Salesforce continues its fast and furious acquisition spree by picking up ClickSoftware for $1.53 billion to beef up its field service capabilities. Field service is a rapidly growing area in CRM. Growth is fueled by the demand for: 1) differentiated customer experiences, which extends to a field worker showing up at a customer or a work site; 2) growing use of contingent labor for field service; 3) management of a growing mobile workforce (think insurance adjusters and health care workers, in addition to field techs); and 4) proactive and predictive maintenance of connected devices to manage cost structures.
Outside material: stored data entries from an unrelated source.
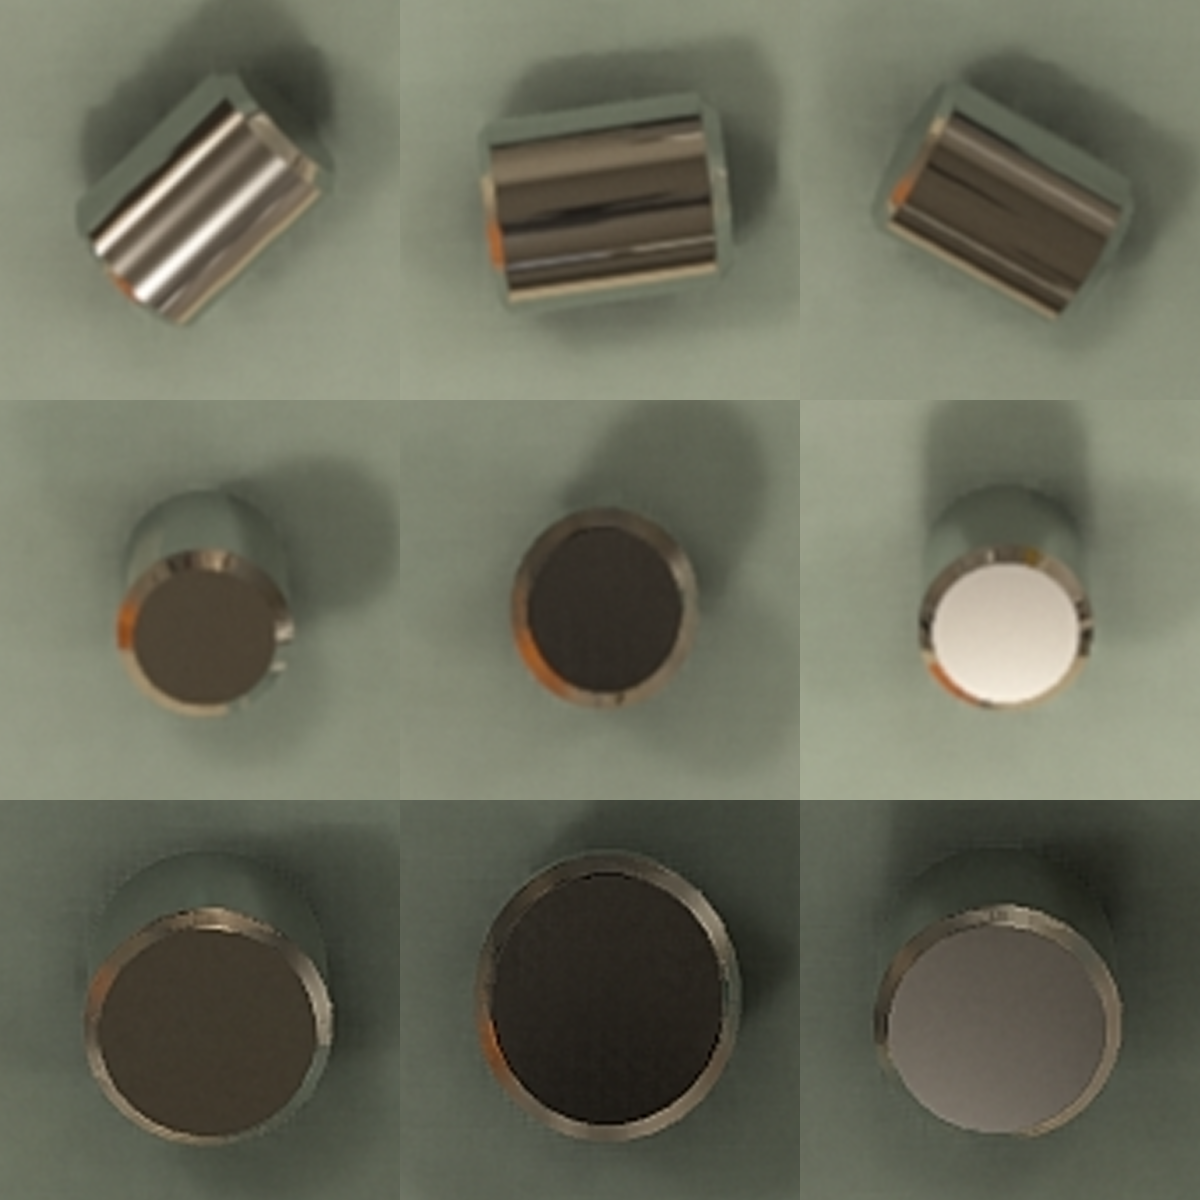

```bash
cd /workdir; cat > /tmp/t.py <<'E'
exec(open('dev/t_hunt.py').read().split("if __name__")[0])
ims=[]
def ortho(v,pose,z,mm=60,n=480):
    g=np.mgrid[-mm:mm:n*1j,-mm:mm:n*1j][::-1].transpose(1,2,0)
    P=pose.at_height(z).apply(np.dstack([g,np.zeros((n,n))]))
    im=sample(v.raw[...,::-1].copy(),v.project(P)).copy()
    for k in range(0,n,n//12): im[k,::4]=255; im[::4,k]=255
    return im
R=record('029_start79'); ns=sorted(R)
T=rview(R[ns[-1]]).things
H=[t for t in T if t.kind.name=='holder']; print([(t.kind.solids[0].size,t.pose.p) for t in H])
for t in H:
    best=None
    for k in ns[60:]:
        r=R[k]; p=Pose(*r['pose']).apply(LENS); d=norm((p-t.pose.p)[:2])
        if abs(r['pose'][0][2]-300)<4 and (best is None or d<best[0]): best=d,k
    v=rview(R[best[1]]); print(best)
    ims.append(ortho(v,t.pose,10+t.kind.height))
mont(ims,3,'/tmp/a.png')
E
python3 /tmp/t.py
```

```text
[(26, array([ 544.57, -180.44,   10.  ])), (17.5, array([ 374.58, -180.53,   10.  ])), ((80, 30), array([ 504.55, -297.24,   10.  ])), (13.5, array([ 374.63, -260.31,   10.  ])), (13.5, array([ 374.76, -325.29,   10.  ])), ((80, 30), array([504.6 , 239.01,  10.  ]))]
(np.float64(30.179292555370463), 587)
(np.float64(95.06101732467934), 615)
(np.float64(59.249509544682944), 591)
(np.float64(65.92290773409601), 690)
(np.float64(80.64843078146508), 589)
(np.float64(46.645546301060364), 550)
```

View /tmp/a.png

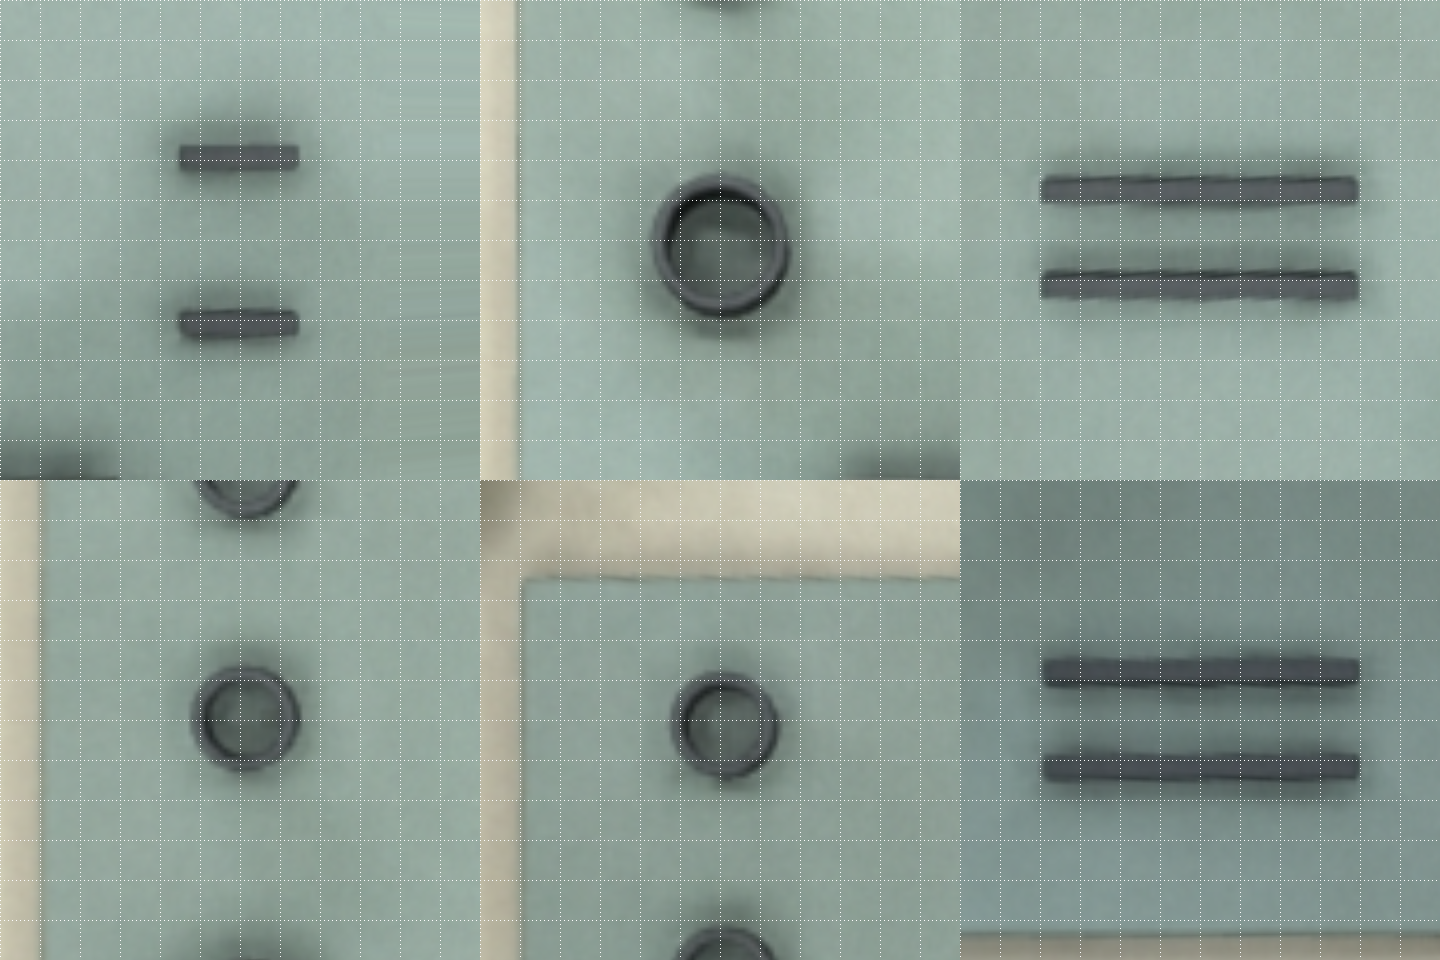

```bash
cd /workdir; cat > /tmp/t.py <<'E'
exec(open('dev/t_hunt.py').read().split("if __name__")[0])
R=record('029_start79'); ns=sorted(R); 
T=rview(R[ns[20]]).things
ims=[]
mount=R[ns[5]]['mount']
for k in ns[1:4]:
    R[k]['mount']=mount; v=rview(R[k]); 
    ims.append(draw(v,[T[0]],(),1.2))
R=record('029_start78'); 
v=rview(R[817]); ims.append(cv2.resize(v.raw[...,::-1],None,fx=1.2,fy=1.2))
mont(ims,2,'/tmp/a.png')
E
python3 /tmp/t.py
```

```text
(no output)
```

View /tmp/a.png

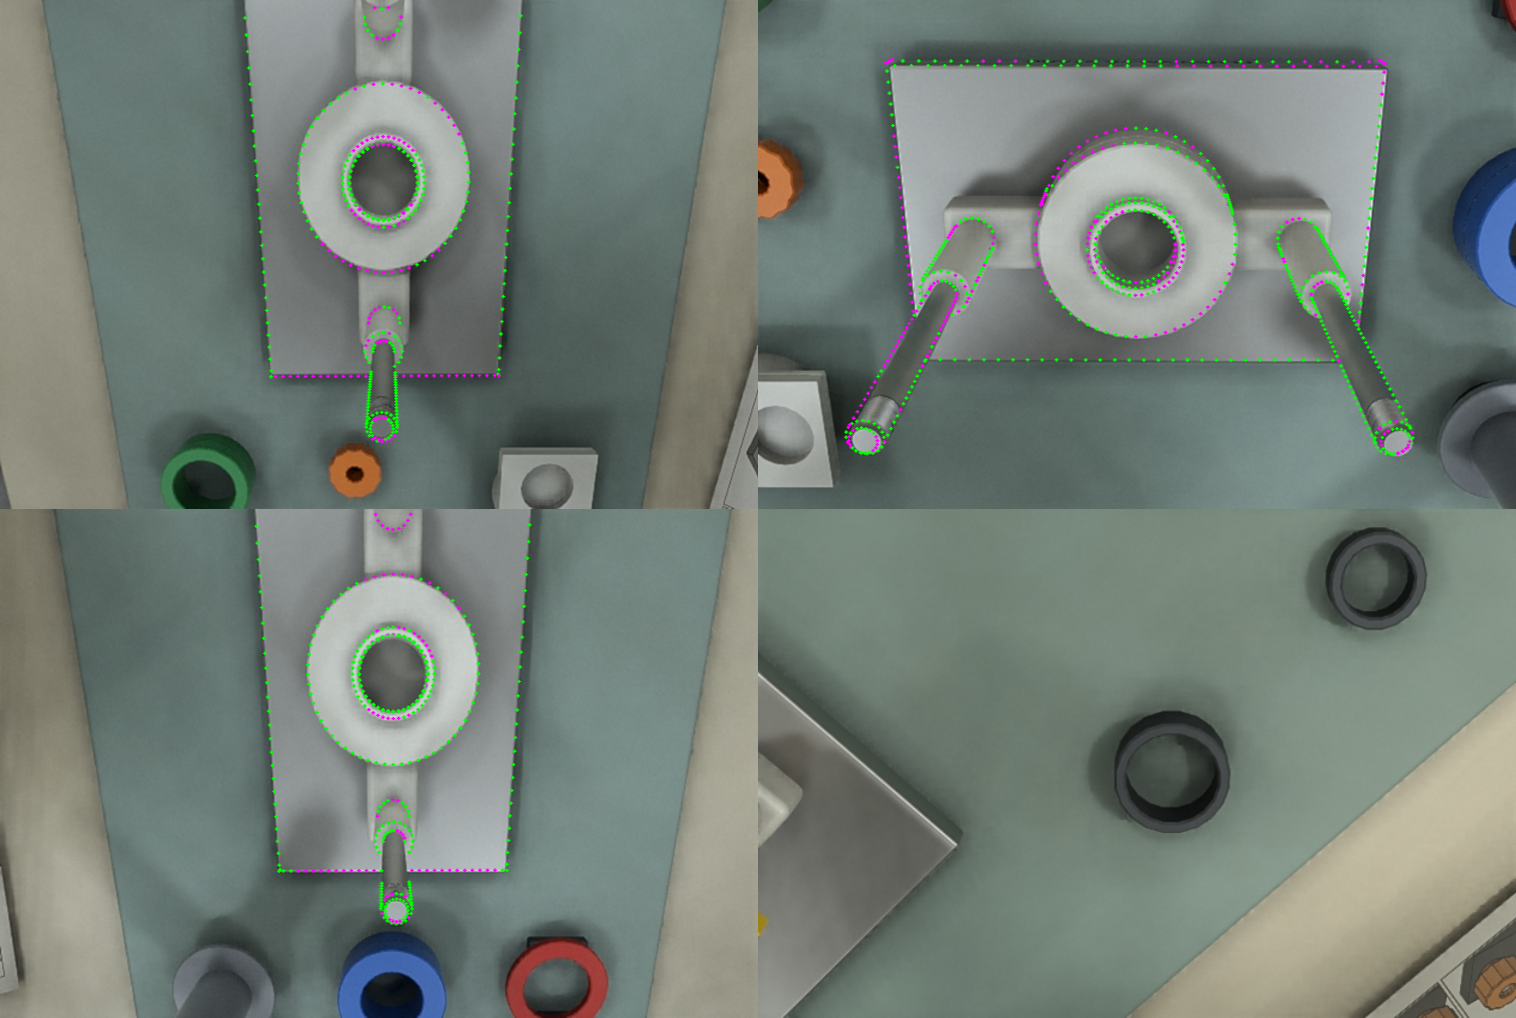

This acquisition comes as no surprise. Other CRM vendors like Oracle, Microsoft, and SAP have made acquisitions in this space and have more robust field service capabilities than Salesforce. Salesforce and ClickSoftware are already cozy, with Salesforce currently OEM’ing ClickSoftware’s schedule and dispatch optimization functions — something it has done from the launch of Salesforce’s Field Service Lightning in 2016.

This acquisition also keeps revenue numbers growing the right way for Salesforce’s Service Cloud product (under which Field Service is reported), which just surpassed the $1B mark for the first time in its latest earnings report.

The positives of this acquisition are the strengths of ClickSoftware’s full-featured solution suitable for enterprise-grade, complex deployments. It incorporates many AI-fueled optimizations for scheduling and dispatch to predict when service is needed and to predict job durations. It provides robust mobile experiences for its field workers. It has a strong customer base in industries such as utilities, communications, and manufacturing. It also has a customer-centric culture that Salesforce has gotten to know well over their continued collaboration.

This acquisition gives Salesforce cloud and on-premises products with overlapping capabilities to its Field Service Lightning product, more heterogeneity in its code base, and another dimension of complexity to manage. At this stage, Salesforce cannot divulge how its product lines will coalesce and what the impact will be on its customer base.